With his condition fast deteriorating, former student activists, who ousted him in 1998, threatened to descend on the hospital by the thousands to demand justice for his alleged human rights abuses, that have killed hundreds of thousands.
"We want to surround Pertamina Hospital. We want to ensure that Suharto is brought to justice for all who died during his rule," former student leader Adian Napitupulu told the New Straits Times on Wednesday.
Adian was one of the student leaders who led thousands in street protests that toppled Suharto.
"To date, we have gathered 800 people and more are coming from greater Jakarta and West Java. We expect thousands," said Adian.

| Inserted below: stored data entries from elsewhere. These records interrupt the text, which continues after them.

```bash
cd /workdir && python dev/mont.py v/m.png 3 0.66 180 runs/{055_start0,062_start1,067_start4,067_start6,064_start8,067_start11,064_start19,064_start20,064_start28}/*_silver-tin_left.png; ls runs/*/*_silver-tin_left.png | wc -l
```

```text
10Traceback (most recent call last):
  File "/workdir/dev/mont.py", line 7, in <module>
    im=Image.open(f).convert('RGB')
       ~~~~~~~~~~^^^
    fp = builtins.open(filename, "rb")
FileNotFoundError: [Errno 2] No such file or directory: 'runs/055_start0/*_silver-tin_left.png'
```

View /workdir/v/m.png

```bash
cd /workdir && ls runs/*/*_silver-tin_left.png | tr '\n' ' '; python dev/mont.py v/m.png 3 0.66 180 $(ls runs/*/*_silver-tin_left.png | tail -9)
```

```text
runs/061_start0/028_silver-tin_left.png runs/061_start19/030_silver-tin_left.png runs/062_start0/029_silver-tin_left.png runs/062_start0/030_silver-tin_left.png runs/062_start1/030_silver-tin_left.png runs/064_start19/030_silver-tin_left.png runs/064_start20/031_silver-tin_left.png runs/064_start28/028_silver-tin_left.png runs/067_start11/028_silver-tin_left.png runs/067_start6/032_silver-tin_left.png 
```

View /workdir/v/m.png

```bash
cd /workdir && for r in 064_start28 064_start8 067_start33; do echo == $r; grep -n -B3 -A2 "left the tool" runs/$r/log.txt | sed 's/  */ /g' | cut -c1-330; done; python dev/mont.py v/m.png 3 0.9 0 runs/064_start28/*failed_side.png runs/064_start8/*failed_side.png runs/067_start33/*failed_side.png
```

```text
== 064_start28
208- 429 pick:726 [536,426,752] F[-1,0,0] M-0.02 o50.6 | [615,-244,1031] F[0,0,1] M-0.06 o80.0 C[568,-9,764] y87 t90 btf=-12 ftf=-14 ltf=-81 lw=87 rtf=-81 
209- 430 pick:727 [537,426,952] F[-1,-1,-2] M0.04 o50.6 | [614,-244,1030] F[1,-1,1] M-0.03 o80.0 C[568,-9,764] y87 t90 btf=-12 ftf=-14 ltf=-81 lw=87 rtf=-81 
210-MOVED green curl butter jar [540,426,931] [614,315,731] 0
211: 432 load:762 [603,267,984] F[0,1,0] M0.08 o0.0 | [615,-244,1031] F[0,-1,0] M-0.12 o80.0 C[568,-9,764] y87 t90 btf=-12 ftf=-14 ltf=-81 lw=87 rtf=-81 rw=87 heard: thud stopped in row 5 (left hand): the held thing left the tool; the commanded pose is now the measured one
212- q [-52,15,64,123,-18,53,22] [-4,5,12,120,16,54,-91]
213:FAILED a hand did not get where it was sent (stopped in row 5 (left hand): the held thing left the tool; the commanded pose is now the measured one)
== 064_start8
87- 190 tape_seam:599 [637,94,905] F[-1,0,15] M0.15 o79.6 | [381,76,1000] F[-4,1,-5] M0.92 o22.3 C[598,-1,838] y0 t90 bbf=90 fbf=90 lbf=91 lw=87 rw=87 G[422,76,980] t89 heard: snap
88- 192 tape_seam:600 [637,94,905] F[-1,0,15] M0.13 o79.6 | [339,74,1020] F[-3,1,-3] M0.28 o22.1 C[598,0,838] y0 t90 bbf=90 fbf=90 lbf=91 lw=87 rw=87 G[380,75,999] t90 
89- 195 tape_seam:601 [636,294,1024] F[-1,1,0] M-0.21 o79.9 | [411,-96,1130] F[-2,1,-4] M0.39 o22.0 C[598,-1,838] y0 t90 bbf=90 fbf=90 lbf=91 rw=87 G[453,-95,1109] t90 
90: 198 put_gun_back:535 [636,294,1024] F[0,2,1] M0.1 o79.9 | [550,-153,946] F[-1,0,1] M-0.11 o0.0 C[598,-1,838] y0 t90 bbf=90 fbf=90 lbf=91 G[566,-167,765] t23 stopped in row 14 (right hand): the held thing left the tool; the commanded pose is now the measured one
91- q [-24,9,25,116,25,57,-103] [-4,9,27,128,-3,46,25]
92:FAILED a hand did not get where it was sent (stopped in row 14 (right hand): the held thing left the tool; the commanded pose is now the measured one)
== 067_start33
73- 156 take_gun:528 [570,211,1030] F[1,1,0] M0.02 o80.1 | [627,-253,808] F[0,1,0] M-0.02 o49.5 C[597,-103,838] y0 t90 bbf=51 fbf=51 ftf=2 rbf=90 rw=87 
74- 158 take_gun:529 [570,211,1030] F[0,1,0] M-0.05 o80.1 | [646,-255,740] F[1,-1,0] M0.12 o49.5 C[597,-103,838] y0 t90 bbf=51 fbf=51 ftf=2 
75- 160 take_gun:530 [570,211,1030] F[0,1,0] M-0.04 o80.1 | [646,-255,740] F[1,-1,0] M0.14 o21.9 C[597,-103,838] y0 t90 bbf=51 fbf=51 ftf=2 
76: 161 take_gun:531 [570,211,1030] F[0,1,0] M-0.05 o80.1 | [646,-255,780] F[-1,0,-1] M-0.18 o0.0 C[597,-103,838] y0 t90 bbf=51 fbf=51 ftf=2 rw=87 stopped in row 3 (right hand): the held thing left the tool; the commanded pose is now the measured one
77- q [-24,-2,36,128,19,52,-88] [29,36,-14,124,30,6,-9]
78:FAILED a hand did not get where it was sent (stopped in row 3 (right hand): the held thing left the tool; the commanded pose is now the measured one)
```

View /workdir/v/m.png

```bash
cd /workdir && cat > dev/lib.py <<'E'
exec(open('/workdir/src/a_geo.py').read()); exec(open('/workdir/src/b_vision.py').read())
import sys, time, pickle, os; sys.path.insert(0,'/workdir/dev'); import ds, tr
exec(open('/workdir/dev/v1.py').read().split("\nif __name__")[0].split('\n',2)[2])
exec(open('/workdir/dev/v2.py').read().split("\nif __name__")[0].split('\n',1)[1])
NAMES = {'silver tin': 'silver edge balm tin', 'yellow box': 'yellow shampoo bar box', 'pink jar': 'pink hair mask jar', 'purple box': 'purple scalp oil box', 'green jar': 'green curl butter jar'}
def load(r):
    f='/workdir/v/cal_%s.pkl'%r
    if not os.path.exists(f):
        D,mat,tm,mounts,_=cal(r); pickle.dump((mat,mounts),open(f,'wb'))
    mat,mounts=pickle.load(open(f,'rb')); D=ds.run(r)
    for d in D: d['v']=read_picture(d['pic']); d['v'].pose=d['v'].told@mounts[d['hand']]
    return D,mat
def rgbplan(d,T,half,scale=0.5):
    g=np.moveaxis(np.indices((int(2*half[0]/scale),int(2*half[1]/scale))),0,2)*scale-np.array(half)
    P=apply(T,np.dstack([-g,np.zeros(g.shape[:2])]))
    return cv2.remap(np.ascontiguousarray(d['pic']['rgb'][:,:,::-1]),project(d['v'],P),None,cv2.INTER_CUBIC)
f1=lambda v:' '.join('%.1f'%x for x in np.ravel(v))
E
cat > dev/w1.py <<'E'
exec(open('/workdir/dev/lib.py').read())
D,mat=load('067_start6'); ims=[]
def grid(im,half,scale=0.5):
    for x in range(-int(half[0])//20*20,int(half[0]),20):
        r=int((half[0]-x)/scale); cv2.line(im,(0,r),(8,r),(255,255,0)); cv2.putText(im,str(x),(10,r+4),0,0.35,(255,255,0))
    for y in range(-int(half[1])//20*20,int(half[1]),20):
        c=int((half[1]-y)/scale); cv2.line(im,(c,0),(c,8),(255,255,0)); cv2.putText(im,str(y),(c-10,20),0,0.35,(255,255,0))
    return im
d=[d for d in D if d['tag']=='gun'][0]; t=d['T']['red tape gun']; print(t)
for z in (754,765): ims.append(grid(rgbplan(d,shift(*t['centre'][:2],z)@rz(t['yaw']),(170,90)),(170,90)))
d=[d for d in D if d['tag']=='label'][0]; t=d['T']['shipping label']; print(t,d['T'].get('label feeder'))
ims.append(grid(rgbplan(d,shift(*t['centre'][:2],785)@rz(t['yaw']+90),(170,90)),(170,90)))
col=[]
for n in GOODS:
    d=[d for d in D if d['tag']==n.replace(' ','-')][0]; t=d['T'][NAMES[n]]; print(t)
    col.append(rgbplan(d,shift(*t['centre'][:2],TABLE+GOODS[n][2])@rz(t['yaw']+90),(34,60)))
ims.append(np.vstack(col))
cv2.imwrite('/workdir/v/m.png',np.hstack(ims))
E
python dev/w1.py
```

On the other hand, people are gathering in villages and provinces to pray for his recovery.
"I have been praying for Suharto to get well. I like Suharto very much. He did a lot for my village," said 35-year-old domestic worker Sumirah.
Suharto led the country with an iron fist for 32 years and is the longest-serving leader in Asia.
Suharto brought rapid development to the country, lifting millions from a life of poverty.
At the same time, he is accused of gross human rights abuses and amassing US$45 billion (RM147 trillion) in corrupt money.
Human rights groups accuse Suharto of overseeing an anti-communist purge that killed between 500,000 and a million people, including the ethnic Chinese minority, when he came to power in 1965.
This was followed by the death of 200,000 when Indonesia invaded and annexed Timor Leste in 1975 and thousands more during his regime's crackdown on dissent.
Suharto is suffering from multiple organ failure and has developed sepsis, a life-threatening blood infection. He is unconscious and on a ventilator.
A former minister pleaded with the public to leave Suharto alone.
"I wish they would leave Suharto and his family alone so they can care for their father in his last days," former environment minister Sarwono Kusumaatmadja told the NST.
"These reformists only have the moral right to judge Suharto's reign if they have something positive to contribute to the country. But what have they done, except make a mess of things," Sarwono added.